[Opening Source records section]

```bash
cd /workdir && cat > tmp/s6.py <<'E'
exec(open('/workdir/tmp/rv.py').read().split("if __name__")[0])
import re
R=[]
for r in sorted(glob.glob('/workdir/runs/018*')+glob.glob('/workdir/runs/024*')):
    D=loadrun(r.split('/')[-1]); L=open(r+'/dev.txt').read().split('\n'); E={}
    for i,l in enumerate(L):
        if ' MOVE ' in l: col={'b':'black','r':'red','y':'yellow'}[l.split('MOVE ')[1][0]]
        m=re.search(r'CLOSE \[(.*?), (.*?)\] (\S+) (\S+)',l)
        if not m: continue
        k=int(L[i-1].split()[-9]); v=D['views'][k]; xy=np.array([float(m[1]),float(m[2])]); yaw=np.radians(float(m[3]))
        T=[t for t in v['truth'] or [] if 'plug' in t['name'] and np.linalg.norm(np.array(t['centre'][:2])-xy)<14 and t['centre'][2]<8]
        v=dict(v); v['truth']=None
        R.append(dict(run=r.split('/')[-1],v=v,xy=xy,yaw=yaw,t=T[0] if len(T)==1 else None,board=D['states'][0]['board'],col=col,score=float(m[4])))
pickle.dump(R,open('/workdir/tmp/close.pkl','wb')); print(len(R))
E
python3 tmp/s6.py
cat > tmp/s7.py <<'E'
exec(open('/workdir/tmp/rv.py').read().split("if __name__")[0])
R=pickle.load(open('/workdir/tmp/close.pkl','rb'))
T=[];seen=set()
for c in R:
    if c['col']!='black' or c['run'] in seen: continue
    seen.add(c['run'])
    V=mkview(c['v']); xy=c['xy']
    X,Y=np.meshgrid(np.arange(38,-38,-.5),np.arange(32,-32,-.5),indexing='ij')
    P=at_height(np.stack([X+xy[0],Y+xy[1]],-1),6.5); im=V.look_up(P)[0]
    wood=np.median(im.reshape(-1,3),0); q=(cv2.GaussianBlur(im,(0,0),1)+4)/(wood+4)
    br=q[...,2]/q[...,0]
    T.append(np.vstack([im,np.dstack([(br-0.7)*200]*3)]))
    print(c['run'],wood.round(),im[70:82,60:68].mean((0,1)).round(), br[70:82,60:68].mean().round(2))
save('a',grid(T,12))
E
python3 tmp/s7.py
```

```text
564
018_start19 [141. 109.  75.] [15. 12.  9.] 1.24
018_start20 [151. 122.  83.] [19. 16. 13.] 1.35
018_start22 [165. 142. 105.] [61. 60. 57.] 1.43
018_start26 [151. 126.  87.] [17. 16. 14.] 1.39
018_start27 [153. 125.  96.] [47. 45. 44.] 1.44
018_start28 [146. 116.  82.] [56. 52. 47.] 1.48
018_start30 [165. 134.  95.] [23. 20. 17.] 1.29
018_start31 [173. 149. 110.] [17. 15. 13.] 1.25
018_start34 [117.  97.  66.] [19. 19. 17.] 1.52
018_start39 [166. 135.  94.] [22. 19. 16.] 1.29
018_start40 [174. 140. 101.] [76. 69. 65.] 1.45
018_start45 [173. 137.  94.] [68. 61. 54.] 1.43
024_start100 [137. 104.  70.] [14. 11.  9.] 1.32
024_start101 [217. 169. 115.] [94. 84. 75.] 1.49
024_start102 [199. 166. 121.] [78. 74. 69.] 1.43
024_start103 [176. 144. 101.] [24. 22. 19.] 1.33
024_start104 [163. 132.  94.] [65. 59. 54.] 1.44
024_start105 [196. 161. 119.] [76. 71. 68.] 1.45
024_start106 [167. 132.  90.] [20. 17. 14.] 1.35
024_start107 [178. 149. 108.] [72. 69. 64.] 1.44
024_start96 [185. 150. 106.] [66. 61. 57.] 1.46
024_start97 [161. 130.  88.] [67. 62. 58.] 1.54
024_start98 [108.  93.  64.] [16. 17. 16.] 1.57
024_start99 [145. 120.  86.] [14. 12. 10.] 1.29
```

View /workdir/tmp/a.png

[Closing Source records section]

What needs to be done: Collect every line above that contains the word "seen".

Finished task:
T=[];seen=set()
    if c['col']!='black' or c['run'] in seen: continue
    seen.add(c['run'])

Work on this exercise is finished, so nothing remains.